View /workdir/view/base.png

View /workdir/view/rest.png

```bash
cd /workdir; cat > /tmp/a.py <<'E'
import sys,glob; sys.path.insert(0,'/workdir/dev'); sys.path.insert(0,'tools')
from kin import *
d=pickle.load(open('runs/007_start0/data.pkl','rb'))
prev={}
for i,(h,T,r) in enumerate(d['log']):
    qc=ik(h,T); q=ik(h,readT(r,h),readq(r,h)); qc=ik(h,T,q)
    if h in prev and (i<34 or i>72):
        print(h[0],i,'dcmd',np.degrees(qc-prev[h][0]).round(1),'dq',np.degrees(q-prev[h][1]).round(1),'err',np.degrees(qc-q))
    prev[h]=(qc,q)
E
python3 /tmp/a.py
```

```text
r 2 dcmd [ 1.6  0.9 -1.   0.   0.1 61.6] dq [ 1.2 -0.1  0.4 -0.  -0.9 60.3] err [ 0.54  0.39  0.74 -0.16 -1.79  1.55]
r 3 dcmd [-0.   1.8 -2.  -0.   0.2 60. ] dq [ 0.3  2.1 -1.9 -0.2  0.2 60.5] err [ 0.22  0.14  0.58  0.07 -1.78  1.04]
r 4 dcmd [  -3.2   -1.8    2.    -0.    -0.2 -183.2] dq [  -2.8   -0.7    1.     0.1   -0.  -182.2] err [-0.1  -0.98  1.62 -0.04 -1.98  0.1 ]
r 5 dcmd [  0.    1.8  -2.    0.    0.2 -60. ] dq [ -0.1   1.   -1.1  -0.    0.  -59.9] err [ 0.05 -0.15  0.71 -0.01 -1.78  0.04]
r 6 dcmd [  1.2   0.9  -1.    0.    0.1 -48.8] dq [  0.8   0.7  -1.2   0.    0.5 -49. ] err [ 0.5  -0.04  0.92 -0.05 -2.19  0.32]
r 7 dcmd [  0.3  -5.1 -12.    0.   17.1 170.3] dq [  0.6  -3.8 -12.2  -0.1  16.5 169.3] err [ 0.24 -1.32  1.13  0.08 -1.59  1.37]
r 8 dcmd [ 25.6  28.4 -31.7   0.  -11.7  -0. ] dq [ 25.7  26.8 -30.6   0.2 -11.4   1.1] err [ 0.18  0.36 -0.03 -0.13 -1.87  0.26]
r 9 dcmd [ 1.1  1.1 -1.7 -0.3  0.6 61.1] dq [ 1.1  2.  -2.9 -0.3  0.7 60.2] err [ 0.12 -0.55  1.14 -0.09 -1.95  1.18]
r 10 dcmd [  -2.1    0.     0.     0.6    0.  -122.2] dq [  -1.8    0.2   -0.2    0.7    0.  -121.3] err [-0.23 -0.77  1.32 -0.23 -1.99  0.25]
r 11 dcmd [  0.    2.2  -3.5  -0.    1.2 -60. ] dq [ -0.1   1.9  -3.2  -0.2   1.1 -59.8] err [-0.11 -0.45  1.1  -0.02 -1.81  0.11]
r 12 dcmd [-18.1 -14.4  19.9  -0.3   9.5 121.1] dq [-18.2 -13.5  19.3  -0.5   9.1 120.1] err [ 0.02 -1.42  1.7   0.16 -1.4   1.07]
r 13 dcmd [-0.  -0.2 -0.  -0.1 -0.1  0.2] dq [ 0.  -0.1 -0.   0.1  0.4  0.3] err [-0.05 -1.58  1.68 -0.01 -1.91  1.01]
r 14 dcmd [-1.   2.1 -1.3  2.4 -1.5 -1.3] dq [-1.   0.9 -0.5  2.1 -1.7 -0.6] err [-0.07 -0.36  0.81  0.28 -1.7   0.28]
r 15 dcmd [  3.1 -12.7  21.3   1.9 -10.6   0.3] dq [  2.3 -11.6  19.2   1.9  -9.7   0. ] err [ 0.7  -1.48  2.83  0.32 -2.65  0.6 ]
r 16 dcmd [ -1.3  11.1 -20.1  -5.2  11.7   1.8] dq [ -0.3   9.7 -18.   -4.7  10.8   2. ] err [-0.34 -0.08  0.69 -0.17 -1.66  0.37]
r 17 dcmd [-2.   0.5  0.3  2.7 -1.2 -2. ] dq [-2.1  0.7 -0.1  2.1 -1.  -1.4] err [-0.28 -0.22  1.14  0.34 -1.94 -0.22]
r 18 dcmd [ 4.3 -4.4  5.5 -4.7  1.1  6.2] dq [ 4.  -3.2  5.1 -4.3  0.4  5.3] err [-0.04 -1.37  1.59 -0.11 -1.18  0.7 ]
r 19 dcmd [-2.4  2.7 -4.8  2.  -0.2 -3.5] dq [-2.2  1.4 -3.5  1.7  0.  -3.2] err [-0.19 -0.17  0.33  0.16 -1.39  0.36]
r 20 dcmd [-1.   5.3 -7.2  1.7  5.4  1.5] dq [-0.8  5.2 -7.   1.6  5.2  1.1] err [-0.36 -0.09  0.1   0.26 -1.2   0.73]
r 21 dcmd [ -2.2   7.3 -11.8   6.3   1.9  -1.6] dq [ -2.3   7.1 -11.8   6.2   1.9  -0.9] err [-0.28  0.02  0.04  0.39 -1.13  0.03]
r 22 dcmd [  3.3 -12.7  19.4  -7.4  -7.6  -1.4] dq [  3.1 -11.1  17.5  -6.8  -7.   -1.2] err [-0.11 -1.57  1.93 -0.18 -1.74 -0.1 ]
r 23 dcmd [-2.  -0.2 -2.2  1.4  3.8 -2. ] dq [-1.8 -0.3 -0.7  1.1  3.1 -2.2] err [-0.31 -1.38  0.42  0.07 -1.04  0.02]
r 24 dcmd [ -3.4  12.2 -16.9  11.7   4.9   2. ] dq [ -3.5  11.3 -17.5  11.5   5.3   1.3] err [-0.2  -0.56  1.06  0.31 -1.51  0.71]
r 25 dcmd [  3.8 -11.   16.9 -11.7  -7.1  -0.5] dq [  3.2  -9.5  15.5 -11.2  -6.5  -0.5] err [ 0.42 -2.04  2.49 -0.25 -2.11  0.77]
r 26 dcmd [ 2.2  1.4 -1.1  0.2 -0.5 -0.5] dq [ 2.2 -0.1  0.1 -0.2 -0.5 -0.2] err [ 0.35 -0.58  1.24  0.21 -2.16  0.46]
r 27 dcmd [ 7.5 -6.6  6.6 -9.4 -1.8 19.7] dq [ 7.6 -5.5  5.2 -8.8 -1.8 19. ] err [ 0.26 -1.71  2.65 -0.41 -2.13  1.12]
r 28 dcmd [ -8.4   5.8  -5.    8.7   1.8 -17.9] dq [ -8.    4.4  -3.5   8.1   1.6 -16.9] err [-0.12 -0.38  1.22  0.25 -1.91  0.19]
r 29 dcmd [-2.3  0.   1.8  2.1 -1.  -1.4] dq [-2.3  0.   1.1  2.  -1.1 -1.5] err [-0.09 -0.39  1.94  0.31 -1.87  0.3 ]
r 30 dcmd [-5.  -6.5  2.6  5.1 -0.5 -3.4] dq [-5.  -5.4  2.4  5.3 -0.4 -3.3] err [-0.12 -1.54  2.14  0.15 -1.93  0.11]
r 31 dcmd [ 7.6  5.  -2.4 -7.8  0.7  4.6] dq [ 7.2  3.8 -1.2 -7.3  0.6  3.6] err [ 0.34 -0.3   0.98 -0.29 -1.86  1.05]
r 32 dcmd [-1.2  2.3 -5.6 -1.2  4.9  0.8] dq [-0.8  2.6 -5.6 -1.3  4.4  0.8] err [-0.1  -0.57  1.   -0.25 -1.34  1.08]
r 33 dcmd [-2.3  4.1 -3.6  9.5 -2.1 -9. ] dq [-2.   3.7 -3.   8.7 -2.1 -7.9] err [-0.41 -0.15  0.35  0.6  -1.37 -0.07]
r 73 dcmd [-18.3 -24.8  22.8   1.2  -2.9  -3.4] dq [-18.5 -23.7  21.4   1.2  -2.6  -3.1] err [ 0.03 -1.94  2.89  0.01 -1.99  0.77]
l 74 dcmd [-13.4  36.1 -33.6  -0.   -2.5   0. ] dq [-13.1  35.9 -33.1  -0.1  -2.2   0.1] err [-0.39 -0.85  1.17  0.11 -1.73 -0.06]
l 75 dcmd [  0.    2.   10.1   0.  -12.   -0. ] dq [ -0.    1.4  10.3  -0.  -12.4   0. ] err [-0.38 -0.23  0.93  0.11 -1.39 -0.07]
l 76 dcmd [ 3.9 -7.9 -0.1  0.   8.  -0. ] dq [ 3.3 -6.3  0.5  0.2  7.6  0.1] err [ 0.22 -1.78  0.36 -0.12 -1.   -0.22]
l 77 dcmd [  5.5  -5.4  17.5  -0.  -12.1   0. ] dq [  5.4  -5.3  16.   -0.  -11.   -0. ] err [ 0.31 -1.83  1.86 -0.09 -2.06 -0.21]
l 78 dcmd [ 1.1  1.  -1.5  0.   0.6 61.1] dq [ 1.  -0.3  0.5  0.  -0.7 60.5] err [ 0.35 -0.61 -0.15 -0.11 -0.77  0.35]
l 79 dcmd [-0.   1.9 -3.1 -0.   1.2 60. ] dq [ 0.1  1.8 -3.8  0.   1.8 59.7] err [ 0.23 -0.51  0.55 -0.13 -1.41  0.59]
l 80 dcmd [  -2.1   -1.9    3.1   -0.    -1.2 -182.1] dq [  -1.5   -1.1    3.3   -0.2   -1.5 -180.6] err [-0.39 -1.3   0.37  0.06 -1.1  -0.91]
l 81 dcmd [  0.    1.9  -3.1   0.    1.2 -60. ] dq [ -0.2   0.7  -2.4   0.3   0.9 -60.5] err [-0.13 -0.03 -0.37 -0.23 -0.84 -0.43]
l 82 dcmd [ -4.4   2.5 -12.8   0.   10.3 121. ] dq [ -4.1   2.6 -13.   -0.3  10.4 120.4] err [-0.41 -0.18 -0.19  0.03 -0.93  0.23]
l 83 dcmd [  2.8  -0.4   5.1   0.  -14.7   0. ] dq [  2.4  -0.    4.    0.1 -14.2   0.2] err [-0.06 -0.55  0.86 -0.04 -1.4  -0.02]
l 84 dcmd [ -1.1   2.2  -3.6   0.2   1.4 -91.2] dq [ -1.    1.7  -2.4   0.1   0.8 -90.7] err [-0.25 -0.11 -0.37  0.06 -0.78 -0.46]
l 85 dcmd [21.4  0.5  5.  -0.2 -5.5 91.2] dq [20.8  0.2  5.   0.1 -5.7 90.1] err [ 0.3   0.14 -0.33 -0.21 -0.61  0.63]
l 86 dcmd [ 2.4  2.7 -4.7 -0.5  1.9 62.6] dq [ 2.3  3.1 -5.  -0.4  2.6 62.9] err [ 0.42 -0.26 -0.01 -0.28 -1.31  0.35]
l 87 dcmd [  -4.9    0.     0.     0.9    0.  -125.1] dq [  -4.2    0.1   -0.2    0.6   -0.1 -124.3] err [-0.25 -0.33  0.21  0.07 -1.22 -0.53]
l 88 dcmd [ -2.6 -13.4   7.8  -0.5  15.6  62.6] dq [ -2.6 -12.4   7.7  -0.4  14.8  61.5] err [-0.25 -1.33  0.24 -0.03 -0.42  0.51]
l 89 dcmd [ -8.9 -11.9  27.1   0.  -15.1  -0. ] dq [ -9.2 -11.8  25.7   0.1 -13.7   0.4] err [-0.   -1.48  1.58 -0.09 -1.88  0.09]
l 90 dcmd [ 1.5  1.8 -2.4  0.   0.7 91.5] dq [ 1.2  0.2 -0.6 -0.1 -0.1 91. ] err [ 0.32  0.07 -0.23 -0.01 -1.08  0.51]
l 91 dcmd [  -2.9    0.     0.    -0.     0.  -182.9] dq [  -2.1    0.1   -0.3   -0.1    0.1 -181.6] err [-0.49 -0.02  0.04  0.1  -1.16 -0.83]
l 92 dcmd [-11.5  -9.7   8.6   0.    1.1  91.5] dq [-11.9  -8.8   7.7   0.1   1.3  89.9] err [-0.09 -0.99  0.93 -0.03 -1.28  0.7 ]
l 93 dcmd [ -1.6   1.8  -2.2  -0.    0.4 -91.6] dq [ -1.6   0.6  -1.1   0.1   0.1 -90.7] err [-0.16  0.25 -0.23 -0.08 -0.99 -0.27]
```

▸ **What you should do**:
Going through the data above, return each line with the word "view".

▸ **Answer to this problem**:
View /workdir/view/base.png
View /workdir/view/rest.png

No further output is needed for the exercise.